View this post on Instagram
“Enggak juga sih, Pak. Saya ngerasa kalau sudah lulus, tanpa ada perpisahan, kita enggak bisa kumpul bareng atau ngerasain interaksi sama teman-teman,” ujarnya.
Dedi lalu menyoroti cara remaja itu dalam menyampaikan kritik. Menurutnya, kritik seharusnya diarahkan pada hal-hal yang benar-benar memberatkan rakyat secara ekonomi.
“Harusnya speak up-nya begini, kritik gubernur karena gubernur membebani rakyat, sekolah harus bayar iuran, kritik gubernur karena membiarkan orang tua dibebani untuk pembayaran sekolah, kritik gubernur karena membiarkan banjir, saya senang. Ini kritik gubernur karena gubernurnya melarang perpisahan,” kata Dedi.
Ia juga menambahkan bahwa banyak orang tua bahkan harus berutang demi membiayai acara study tour anak-anak mereka, yang justru memperparah beban ekonomi keluarga.
Respon netizen pun membanjiri kolom komentar di kanal YouTube Dedi.

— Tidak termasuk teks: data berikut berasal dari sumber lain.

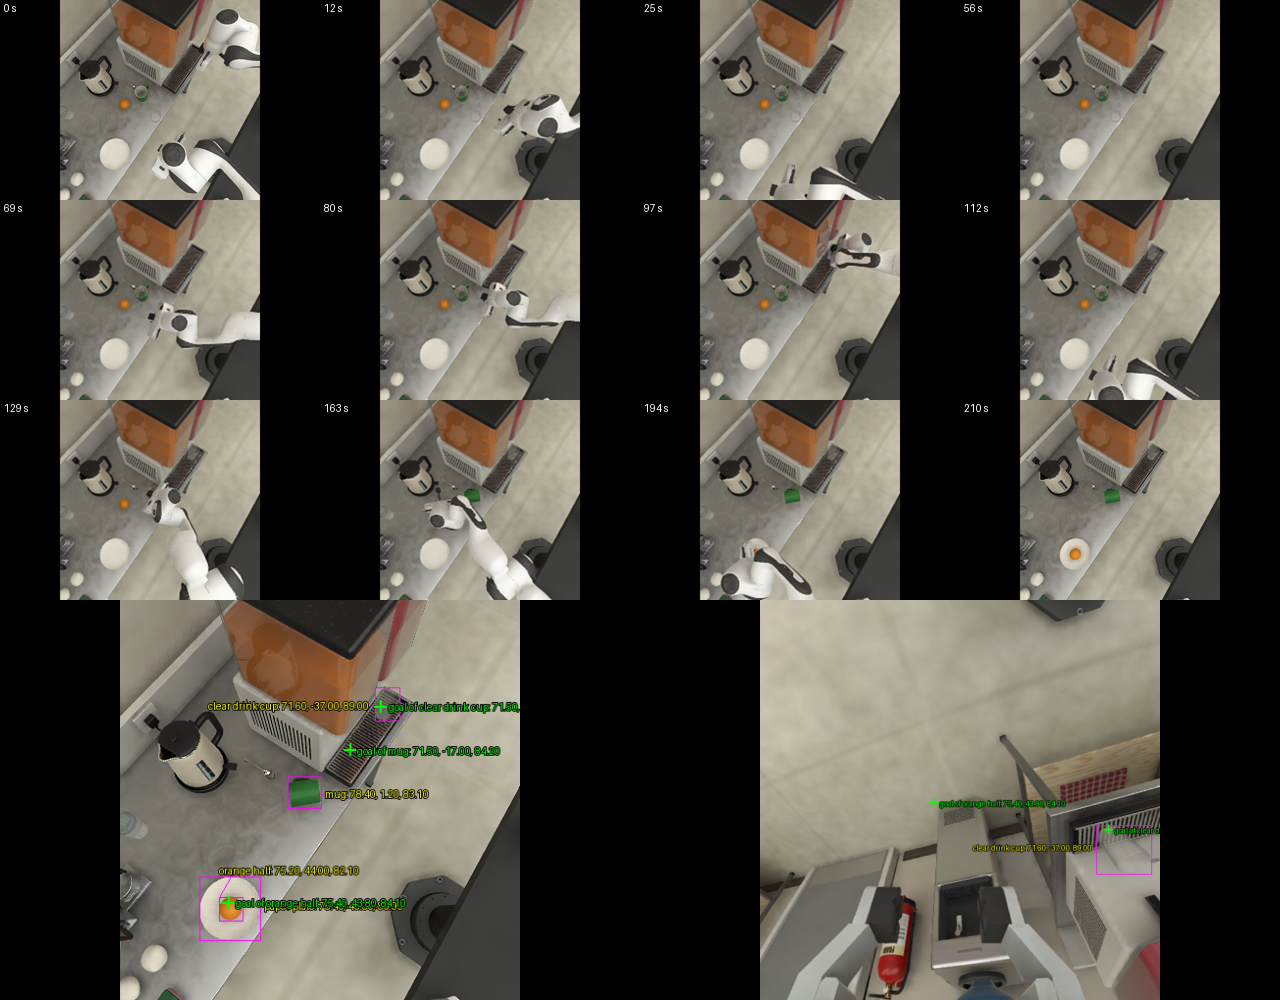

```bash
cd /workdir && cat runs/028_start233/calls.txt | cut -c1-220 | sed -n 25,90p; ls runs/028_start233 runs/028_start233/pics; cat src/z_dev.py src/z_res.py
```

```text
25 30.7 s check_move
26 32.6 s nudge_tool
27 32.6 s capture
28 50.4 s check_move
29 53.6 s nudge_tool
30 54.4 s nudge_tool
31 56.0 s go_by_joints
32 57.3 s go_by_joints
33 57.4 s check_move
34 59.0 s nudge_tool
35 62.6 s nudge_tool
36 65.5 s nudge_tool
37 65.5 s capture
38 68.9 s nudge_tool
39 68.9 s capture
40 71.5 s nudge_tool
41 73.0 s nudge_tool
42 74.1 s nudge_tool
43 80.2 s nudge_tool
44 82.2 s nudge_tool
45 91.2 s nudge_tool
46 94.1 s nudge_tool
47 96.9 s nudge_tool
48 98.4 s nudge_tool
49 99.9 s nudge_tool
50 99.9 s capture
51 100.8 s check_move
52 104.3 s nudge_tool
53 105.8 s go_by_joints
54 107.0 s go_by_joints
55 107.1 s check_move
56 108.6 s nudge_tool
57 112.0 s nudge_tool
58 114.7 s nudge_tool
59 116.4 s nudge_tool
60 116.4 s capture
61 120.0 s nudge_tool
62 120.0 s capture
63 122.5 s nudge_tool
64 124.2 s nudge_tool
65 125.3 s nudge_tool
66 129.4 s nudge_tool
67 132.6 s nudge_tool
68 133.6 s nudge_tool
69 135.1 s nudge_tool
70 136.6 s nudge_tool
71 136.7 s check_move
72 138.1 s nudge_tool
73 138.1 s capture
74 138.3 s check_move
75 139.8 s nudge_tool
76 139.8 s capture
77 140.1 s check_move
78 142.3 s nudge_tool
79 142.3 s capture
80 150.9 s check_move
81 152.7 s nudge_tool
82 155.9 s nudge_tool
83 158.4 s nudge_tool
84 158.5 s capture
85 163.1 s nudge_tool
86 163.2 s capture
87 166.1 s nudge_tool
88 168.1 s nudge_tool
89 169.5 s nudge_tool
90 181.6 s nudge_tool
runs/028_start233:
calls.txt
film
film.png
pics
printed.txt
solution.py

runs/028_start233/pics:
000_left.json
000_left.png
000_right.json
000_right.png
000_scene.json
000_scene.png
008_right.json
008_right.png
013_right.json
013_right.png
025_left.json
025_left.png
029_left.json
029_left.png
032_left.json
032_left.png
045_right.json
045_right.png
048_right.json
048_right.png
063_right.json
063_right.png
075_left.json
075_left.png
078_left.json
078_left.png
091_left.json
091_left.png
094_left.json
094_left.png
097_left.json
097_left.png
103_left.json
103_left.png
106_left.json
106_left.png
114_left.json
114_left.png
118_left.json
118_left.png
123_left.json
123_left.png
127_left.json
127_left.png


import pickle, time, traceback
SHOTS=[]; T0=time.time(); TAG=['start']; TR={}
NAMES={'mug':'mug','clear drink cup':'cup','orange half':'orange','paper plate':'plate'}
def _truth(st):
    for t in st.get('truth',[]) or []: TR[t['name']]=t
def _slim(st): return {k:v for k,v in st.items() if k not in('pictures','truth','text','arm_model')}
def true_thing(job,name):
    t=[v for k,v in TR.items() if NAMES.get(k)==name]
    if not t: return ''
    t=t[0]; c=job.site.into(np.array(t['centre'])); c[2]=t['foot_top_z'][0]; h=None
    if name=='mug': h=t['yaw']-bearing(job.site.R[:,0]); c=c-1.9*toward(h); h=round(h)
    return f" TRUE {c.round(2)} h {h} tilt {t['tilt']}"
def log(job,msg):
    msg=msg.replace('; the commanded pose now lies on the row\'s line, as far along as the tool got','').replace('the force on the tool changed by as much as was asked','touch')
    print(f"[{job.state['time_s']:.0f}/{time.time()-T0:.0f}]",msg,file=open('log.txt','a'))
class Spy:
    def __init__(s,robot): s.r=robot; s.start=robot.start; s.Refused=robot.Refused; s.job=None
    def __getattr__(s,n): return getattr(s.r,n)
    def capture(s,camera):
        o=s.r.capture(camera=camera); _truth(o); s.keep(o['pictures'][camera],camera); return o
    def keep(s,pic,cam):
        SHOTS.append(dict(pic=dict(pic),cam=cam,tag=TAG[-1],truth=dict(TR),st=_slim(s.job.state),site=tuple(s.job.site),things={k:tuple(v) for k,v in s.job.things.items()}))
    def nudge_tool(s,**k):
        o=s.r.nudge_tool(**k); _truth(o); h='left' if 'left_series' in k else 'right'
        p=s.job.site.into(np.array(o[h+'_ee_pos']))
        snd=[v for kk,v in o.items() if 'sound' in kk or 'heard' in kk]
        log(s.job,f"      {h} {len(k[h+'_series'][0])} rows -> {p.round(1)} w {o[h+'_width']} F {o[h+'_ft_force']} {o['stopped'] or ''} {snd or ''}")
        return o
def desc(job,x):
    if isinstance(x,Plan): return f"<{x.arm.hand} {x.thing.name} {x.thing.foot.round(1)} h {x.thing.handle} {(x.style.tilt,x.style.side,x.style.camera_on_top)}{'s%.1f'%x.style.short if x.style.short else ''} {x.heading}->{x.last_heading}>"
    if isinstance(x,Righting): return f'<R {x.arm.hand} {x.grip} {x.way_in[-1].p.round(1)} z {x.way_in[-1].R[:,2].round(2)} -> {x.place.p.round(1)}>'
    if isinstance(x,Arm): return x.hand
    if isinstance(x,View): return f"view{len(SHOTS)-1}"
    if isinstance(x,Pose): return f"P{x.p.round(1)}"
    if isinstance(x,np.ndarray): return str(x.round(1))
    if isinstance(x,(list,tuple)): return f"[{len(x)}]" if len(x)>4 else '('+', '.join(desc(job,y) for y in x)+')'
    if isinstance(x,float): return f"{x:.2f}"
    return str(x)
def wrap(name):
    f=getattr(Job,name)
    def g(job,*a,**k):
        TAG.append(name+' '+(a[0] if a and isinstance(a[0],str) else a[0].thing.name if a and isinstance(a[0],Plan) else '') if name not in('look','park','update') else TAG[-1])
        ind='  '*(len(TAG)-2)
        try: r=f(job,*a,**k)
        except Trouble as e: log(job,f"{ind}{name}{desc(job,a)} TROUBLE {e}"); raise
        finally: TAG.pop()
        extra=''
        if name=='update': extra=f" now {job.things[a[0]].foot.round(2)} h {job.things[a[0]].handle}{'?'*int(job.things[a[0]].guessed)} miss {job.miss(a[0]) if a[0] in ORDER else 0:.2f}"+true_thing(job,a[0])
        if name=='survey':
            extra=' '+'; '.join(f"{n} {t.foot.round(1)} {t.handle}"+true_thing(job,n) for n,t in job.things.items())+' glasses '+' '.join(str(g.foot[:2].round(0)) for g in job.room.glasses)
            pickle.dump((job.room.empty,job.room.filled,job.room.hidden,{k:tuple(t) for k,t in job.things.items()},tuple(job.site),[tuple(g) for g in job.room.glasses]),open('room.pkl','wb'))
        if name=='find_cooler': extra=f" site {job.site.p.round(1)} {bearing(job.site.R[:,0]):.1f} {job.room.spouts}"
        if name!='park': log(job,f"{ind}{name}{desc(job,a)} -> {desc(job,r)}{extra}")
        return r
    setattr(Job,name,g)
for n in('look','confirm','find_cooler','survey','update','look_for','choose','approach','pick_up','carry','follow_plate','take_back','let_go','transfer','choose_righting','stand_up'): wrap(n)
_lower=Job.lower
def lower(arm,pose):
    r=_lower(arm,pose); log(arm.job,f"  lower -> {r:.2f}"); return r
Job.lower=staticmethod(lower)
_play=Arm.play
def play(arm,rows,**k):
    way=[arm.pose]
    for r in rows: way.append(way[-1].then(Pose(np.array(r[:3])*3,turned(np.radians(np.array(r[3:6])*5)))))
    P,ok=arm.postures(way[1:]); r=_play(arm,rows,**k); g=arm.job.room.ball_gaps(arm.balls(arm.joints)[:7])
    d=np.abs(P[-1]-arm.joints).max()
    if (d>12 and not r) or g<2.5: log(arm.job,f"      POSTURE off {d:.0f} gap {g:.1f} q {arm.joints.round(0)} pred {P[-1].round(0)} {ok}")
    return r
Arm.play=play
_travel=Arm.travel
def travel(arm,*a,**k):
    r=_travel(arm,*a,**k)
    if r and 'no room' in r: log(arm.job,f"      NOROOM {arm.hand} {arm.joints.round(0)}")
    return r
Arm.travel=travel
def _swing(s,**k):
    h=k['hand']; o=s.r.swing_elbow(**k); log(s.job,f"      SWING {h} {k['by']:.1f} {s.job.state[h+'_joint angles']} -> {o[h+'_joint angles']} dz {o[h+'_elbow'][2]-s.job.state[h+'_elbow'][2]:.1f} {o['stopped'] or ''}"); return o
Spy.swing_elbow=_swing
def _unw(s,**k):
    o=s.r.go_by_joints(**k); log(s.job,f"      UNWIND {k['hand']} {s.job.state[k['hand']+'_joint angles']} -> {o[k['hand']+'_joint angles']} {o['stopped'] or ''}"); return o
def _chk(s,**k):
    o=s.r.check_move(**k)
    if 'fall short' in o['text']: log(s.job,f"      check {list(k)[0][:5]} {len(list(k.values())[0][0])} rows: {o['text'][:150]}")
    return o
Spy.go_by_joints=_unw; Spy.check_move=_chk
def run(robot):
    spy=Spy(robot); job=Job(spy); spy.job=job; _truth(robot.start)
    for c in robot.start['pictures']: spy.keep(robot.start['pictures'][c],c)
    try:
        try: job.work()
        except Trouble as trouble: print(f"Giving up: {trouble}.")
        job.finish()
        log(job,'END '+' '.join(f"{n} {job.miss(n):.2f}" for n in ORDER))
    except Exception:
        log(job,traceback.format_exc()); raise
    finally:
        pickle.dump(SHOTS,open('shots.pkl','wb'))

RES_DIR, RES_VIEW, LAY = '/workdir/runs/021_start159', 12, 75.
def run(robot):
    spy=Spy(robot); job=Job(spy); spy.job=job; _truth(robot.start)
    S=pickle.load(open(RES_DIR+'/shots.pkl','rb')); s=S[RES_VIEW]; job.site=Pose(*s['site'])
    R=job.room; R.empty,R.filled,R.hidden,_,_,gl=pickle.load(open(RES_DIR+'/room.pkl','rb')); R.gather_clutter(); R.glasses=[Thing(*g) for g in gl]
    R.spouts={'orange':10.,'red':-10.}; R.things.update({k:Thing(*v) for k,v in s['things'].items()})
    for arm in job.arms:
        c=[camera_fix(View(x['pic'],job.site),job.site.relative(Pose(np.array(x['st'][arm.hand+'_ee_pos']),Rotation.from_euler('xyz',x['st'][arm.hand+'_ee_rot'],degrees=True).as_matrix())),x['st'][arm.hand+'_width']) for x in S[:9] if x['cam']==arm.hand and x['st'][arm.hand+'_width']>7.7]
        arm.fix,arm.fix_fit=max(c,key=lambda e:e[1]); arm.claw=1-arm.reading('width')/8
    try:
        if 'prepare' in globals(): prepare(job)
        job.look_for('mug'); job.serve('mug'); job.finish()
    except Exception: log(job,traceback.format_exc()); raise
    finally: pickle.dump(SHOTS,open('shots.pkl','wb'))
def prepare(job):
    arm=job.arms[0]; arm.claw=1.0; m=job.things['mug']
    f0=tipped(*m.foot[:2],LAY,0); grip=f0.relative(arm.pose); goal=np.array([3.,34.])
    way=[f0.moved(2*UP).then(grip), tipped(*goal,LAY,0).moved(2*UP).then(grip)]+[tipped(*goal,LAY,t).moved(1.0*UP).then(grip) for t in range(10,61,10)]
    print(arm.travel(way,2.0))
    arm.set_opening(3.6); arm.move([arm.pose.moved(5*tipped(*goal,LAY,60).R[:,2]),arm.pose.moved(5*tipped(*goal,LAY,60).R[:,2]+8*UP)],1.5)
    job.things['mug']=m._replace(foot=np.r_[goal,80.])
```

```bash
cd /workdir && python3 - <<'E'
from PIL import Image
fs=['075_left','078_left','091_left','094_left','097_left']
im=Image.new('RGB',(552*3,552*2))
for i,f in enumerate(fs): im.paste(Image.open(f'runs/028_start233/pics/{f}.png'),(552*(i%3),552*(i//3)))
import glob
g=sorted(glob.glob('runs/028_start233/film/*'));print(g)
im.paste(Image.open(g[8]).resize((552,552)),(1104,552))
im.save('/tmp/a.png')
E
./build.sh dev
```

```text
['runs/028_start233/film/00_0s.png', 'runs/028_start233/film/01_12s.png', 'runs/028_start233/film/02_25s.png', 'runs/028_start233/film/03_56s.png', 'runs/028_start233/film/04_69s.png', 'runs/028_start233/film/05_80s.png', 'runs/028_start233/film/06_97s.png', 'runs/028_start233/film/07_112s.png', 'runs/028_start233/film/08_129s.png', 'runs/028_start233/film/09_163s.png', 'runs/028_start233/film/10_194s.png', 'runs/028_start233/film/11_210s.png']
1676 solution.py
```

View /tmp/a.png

Banyak yang menyayangkan sikap remaja tersebut.
“Maluuu lihat murid dan orang tua kaya gini,” tulis seorang netizen.
“SIAPA YANG GEMESSSSSSS,” timpal yang lain.
Di tengah perdebatan, beberapa netizen juga membagikan pengalaman pribadi mereka tentang penggusuran saat Dedi menjabat sebagai Bupati Purwakarta. Seorang netizen menulis pengalamannya saat keluarganya harus meninggalkan tanah negara di Cilodong tanpa izin.
“Saya dan keluarga — ayah, ibu, serta adik-adik — pernah tinggal di sebuah tanah negara di daerah Cilodong. Waktu itu setelah KDM menjabat sebagai bupati, keluar aturan bahwa semua bangunan di atas tanah negara harus dibongkar. Kami menerima keputusan itu dengan lapang dada, karena sadar tanah tersebut bukan milik kami,” tulis netizen tersebut.
Menutup diskusi, Dedi menegaskan bahwa kegiatan perpisahan tetap bisa dilaksanakan secara kreatif tanpa membebani keuangan orang tua. Ia mendorong agar kegiatan tersebut dikelola oleh OSIS atau organisasi siswa dengan konsep sederhana dan mandiri, misalnya mengadakan pertunjukan musik, tari, atau karya sastra di lingkungan sekolah.